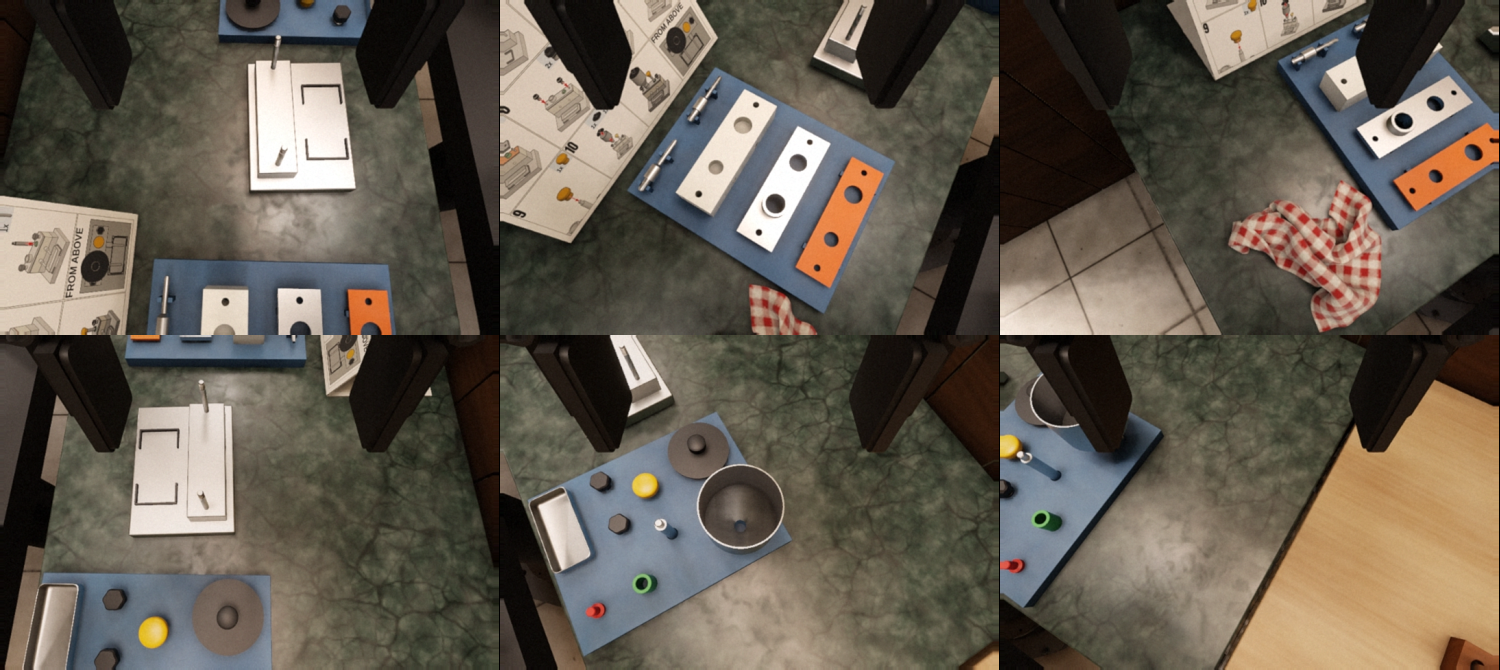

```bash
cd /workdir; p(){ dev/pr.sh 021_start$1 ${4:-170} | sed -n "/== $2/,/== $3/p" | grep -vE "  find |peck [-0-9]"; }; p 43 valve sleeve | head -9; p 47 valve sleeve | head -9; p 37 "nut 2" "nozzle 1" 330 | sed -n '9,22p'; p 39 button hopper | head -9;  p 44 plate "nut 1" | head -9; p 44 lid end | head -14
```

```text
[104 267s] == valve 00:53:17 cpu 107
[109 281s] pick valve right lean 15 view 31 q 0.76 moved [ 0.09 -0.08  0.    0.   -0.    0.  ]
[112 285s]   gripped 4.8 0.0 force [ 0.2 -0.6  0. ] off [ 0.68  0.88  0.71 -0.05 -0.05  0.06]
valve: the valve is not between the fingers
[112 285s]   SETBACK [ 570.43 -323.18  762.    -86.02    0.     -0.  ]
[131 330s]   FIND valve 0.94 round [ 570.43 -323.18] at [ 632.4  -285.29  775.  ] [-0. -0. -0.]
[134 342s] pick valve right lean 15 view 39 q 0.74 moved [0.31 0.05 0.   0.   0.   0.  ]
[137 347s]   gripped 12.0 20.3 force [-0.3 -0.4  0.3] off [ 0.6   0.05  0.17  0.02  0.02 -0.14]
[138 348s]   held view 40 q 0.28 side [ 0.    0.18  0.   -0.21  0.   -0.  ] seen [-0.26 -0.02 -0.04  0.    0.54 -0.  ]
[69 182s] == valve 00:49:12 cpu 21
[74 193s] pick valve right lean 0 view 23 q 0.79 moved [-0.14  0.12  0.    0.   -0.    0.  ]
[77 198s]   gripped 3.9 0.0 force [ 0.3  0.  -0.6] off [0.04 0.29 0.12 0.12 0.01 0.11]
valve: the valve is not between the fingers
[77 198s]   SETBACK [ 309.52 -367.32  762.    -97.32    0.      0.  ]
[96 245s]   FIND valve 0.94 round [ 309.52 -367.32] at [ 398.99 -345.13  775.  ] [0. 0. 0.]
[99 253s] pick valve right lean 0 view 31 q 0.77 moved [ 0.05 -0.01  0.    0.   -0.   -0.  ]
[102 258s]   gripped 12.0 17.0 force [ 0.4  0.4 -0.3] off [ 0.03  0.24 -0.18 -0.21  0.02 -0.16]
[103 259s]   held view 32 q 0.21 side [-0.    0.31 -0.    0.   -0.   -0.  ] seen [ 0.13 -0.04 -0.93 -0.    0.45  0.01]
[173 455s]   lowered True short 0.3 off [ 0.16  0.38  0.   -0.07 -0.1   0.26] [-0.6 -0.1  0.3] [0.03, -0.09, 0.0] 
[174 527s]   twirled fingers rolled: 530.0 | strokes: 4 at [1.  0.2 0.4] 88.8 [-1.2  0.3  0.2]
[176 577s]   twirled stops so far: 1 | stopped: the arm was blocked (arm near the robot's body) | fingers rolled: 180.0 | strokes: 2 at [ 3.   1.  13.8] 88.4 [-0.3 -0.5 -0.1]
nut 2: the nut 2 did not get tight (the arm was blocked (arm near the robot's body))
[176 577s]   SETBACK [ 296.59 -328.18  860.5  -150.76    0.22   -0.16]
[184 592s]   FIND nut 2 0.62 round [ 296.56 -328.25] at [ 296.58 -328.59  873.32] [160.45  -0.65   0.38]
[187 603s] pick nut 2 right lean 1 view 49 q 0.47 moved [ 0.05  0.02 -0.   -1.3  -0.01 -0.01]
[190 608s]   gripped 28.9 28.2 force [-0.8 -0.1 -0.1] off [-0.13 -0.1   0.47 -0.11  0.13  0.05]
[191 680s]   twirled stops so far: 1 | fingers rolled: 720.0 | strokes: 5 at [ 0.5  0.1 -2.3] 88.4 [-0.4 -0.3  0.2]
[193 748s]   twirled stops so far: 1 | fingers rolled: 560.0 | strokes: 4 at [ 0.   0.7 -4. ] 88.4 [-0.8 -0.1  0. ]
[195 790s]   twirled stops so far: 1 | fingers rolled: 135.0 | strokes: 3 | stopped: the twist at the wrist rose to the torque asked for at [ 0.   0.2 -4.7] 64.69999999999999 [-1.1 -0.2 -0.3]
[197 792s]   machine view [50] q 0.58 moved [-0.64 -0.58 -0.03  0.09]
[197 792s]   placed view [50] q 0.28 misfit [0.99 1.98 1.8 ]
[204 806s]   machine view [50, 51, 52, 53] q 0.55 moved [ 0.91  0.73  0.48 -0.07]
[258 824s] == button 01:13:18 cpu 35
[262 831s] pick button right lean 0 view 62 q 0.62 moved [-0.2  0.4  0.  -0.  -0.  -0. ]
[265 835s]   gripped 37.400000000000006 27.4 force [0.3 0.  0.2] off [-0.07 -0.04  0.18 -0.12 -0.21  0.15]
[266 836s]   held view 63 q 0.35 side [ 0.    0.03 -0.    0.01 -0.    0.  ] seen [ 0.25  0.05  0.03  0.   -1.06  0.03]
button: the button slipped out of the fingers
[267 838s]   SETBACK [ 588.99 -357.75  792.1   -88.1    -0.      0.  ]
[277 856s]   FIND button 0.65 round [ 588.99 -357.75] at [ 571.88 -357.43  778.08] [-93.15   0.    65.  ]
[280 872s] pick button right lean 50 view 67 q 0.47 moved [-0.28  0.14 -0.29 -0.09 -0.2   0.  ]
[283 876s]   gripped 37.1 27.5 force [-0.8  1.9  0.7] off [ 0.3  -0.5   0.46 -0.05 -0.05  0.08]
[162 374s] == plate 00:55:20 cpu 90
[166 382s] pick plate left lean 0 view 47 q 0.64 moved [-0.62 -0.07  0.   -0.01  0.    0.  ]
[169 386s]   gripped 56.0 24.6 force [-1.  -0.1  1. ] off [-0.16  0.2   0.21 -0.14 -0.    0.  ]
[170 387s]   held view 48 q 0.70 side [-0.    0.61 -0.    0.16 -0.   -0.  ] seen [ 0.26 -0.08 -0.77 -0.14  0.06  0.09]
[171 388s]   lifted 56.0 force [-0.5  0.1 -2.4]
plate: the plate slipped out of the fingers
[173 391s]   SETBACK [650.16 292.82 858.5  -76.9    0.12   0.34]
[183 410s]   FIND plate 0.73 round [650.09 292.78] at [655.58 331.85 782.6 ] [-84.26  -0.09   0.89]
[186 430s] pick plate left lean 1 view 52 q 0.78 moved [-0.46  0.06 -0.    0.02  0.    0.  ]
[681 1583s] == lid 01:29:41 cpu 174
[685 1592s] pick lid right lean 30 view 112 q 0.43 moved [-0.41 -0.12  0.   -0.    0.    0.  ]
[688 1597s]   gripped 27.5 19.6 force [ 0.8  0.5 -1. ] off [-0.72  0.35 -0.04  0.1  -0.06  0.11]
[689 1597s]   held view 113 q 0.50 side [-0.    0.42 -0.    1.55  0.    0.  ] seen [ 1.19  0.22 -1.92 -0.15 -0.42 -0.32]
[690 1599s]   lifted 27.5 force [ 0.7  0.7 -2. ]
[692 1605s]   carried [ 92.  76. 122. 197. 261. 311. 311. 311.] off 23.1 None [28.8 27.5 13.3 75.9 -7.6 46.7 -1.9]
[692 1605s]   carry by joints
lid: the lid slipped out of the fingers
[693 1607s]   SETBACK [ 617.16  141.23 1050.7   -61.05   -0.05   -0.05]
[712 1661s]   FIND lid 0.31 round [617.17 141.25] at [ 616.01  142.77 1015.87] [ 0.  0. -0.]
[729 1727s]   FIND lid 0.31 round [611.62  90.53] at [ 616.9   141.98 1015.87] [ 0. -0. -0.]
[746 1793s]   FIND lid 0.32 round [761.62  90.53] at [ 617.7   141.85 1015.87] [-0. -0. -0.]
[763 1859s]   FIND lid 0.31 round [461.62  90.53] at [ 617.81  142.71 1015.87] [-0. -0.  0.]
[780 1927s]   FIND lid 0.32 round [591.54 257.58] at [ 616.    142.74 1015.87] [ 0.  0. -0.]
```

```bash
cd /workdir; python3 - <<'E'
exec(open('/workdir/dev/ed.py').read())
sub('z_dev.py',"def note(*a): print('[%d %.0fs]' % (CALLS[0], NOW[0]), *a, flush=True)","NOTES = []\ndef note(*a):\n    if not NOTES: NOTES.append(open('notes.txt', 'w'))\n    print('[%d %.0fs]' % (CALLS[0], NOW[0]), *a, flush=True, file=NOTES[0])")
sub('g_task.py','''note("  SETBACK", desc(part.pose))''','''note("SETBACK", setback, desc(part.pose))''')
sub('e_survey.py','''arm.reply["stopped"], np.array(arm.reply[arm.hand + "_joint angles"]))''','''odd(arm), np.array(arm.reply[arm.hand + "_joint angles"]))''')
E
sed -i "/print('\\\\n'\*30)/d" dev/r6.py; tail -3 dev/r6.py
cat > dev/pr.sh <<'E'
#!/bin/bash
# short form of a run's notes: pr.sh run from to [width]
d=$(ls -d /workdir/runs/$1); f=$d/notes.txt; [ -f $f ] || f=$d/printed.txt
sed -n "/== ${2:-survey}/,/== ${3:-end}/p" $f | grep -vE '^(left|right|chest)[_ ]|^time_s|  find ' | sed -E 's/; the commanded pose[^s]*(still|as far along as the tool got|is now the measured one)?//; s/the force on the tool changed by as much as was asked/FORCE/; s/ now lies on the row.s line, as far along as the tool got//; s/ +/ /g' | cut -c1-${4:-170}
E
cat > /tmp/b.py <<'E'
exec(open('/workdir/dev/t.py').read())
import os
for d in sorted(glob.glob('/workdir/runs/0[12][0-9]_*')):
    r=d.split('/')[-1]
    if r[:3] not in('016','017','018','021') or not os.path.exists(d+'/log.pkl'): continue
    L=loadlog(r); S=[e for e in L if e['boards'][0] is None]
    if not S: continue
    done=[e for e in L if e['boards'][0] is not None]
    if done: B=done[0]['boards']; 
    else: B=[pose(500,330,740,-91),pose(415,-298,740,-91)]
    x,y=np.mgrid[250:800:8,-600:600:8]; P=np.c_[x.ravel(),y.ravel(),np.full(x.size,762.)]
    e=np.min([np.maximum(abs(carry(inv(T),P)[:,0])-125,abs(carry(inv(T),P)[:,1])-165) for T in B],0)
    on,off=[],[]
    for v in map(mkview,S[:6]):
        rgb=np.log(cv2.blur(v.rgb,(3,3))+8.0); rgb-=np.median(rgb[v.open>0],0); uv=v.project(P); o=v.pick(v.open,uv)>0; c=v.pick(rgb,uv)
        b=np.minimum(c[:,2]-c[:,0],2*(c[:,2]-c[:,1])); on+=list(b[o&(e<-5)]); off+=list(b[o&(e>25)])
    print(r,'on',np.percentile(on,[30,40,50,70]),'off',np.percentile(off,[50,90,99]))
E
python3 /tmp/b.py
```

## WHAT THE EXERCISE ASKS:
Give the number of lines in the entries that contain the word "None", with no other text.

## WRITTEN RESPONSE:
3